@Bastethotep #109606
My childhood was in the 1950s and 1960s. I thought nearly everyone got married and had children. I did hear of old maids and confirmed bachelors, but they are not common. I assumed I would get married, but I never did.
When I turned thirty, the guy turned serious on the first date. When he was driving me back home, he told me he thought five children would be good number for a family. (He knew my age, so I thought that’s roughly a baby every two years.) Near the end of the date, he asked me if I ever been engaged. I told him no and he smiled a big smile, then said “You’ll enjoy it!” I thought I’d give him a chance and went on a few dates with me. I should have screamed at him when he bought a six pact of beer and opened up a can while driving down a busy road on a Saturday night.

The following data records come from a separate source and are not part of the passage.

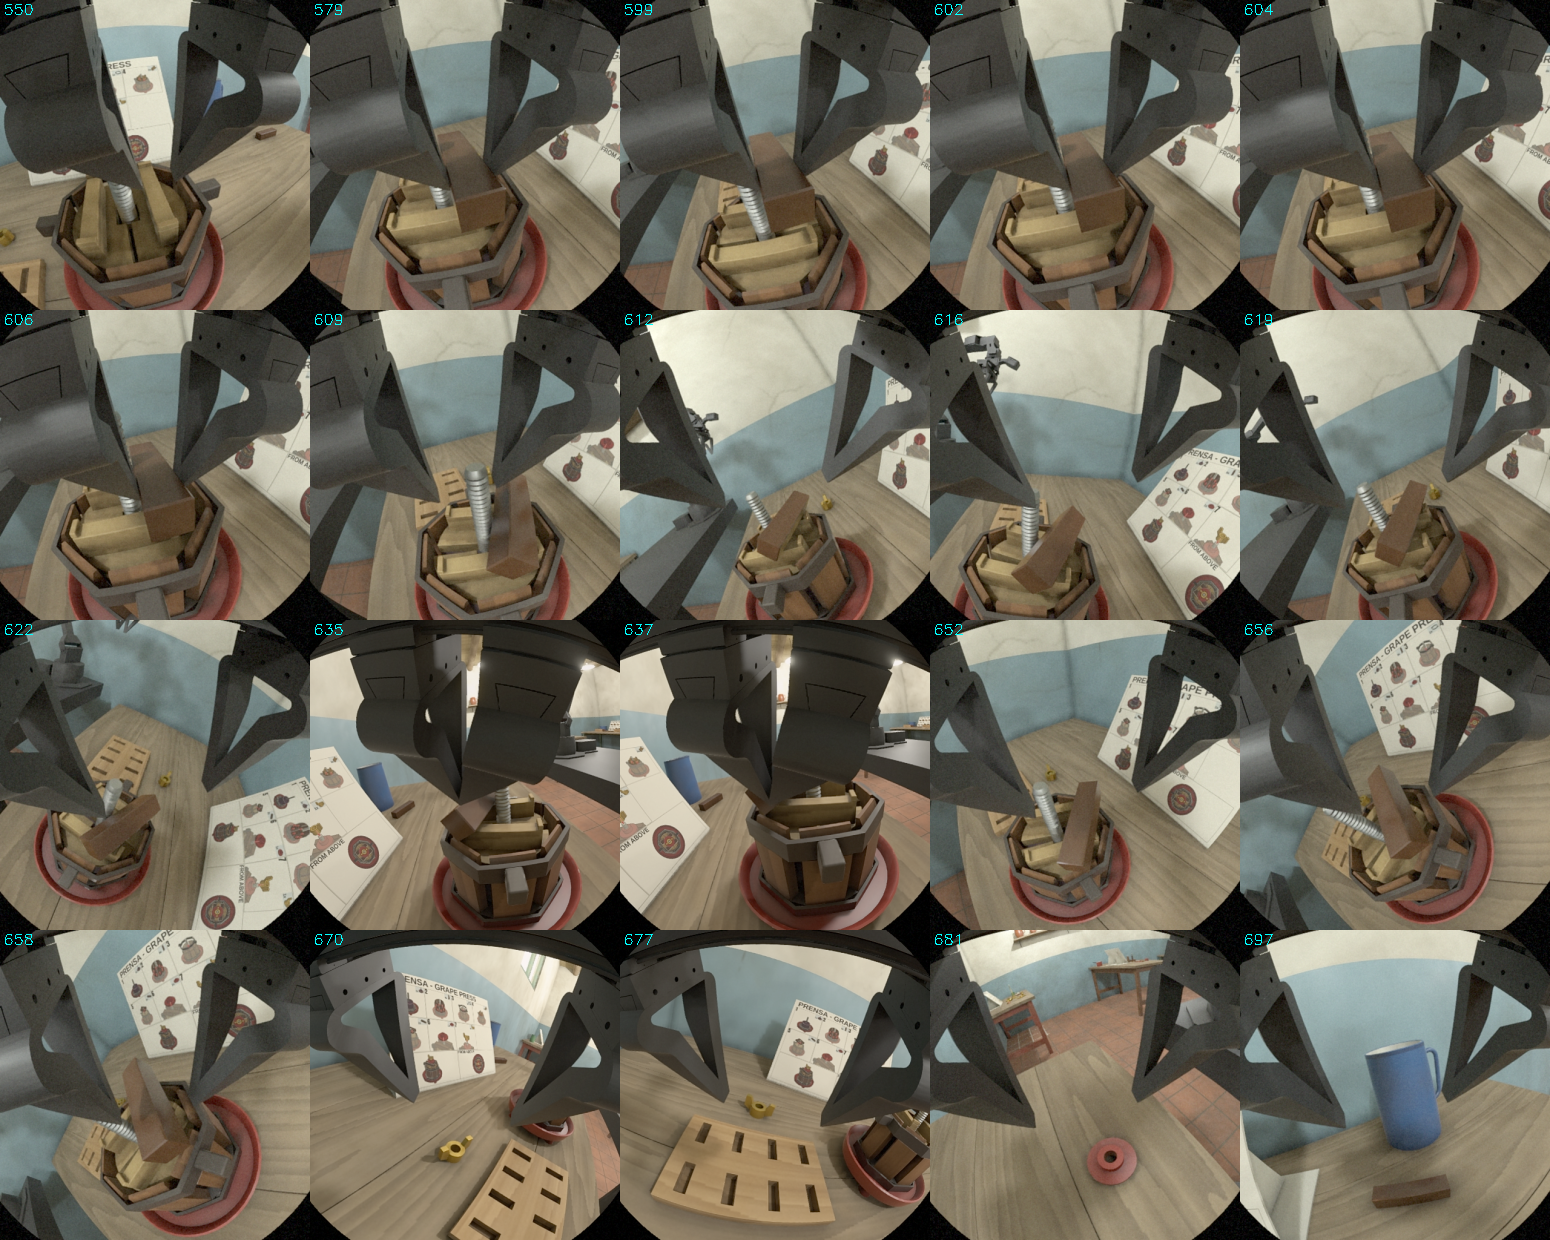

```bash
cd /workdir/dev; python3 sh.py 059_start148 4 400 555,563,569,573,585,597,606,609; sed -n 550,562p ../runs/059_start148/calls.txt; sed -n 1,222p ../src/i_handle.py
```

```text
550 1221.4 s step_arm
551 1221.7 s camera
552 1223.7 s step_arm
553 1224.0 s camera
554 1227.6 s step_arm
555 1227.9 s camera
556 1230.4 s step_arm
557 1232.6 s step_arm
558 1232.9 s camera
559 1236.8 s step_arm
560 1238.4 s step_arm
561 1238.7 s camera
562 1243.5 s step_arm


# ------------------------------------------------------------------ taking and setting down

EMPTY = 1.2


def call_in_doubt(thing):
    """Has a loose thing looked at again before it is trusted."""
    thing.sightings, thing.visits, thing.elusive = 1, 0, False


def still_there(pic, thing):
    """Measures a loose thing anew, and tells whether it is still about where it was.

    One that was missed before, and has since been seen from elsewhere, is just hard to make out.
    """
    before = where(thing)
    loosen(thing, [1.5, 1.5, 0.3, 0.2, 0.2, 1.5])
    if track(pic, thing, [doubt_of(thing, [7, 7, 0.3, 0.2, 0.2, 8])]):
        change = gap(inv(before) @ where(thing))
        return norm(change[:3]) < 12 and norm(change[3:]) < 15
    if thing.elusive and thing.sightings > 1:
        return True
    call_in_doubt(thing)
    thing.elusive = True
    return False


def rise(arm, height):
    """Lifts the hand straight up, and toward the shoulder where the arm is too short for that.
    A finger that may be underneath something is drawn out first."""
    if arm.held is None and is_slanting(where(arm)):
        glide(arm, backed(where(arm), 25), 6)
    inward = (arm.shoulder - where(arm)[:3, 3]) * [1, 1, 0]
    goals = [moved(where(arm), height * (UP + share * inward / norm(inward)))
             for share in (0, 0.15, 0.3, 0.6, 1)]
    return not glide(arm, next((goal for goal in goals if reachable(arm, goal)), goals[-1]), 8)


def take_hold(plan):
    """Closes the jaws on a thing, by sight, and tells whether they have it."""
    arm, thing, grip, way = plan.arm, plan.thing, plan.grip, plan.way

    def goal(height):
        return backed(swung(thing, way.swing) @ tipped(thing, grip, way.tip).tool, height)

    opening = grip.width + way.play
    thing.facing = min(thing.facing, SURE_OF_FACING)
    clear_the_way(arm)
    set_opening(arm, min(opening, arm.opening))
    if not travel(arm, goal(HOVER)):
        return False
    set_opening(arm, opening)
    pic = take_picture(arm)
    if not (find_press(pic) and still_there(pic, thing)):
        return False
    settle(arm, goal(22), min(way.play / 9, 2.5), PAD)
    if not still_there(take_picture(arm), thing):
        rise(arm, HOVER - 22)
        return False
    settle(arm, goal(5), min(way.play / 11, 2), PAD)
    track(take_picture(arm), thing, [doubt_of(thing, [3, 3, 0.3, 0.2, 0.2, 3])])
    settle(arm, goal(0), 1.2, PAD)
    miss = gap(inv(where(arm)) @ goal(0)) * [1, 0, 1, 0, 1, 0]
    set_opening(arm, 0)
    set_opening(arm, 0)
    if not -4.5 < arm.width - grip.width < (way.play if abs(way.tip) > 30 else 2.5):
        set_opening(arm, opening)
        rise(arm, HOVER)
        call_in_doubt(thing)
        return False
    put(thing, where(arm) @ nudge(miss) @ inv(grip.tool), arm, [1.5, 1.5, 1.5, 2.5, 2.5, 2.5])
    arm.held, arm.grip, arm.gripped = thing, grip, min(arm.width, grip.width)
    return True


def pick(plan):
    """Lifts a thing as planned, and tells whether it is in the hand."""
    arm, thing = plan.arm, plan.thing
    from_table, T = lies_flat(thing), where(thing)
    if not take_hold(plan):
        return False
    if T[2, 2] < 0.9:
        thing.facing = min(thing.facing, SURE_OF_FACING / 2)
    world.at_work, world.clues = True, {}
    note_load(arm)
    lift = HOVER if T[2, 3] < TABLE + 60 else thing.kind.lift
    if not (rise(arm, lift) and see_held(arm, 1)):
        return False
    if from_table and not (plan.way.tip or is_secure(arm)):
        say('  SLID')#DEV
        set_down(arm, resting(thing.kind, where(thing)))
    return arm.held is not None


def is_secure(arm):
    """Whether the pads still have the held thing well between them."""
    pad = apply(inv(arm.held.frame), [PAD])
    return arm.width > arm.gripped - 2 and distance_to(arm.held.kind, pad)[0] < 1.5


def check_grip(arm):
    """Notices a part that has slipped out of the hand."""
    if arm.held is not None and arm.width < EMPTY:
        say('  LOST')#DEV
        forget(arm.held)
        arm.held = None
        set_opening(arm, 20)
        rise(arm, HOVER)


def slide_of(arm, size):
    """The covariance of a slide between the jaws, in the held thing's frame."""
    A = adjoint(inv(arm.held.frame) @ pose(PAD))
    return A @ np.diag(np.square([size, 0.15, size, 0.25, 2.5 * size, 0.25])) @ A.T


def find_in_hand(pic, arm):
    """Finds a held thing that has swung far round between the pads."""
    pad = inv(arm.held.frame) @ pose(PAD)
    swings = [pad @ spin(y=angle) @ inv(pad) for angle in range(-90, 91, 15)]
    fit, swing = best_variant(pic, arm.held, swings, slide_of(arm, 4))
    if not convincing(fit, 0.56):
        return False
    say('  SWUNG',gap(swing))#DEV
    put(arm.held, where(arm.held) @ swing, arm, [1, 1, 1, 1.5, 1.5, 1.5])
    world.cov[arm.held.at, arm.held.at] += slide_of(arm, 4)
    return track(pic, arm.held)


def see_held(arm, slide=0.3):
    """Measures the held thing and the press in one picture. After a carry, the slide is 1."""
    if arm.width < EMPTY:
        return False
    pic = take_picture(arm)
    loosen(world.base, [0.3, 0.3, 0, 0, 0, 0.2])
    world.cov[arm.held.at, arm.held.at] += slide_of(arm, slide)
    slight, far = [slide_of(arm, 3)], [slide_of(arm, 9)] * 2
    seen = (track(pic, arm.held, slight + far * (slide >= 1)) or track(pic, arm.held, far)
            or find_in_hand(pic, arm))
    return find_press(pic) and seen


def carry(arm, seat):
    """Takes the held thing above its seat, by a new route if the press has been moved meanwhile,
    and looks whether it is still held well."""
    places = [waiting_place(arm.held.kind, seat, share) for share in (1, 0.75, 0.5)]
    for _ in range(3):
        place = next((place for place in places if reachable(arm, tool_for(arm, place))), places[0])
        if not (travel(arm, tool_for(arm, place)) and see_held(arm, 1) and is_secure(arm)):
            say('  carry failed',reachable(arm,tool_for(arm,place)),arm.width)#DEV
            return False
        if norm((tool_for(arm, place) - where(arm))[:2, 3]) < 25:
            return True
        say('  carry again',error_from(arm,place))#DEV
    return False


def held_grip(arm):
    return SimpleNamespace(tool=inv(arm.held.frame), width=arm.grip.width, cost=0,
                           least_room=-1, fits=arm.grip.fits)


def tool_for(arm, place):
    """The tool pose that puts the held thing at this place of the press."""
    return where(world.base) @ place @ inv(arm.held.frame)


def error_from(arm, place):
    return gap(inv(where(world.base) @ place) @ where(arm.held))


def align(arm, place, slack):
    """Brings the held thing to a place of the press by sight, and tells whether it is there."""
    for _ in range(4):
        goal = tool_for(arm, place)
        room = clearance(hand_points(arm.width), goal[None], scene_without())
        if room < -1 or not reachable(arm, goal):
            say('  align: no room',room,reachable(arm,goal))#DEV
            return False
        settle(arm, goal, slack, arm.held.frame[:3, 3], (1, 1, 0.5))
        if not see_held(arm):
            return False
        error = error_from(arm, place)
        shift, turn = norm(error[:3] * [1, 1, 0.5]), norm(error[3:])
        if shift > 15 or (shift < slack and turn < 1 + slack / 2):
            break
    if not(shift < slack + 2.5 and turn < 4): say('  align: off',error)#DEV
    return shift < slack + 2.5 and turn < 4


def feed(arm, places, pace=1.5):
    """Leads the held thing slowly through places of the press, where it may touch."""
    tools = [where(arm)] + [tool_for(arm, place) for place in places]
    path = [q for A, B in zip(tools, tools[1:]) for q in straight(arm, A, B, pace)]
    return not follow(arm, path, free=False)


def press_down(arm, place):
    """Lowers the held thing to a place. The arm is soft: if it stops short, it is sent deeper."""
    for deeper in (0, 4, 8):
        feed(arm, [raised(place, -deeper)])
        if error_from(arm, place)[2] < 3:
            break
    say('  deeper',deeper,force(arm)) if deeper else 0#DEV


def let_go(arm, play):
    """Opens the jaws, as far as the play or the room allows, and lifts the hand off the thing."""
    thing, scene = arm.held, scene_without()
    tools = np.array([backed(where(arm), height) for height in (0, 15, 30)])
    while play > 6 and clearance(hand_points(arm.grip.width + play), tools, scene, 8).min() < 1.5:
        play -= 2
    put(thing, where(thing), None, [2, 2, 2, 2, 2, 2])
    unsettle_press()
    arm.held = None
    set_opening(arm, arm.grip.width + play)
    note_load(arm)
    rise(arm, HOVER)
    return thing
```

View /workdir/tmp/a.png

After a month of our first date, he phoned me to ask me about my feelings for him. I told him that I had no romantic feelings for him. He was devastated. He told me that he broke up with an another girl so that he could concentrate on me. He said, “Not being married and not having a family is no way to live!”
In the 1970s, George Gilder wrote about men needing to get married and have families. Without marriage and family, men turned into violent and self-destructive “naked nomads.” Women have to marry and have children. They must be homemakers to save men and civilization. I like to give men more credit myself.
The Left does not hate marriage; it believes people shouldn’t be shoehorned into roles that uncomfortable for them. If Root were Duggar version Christian, he would have never divorced his first wife.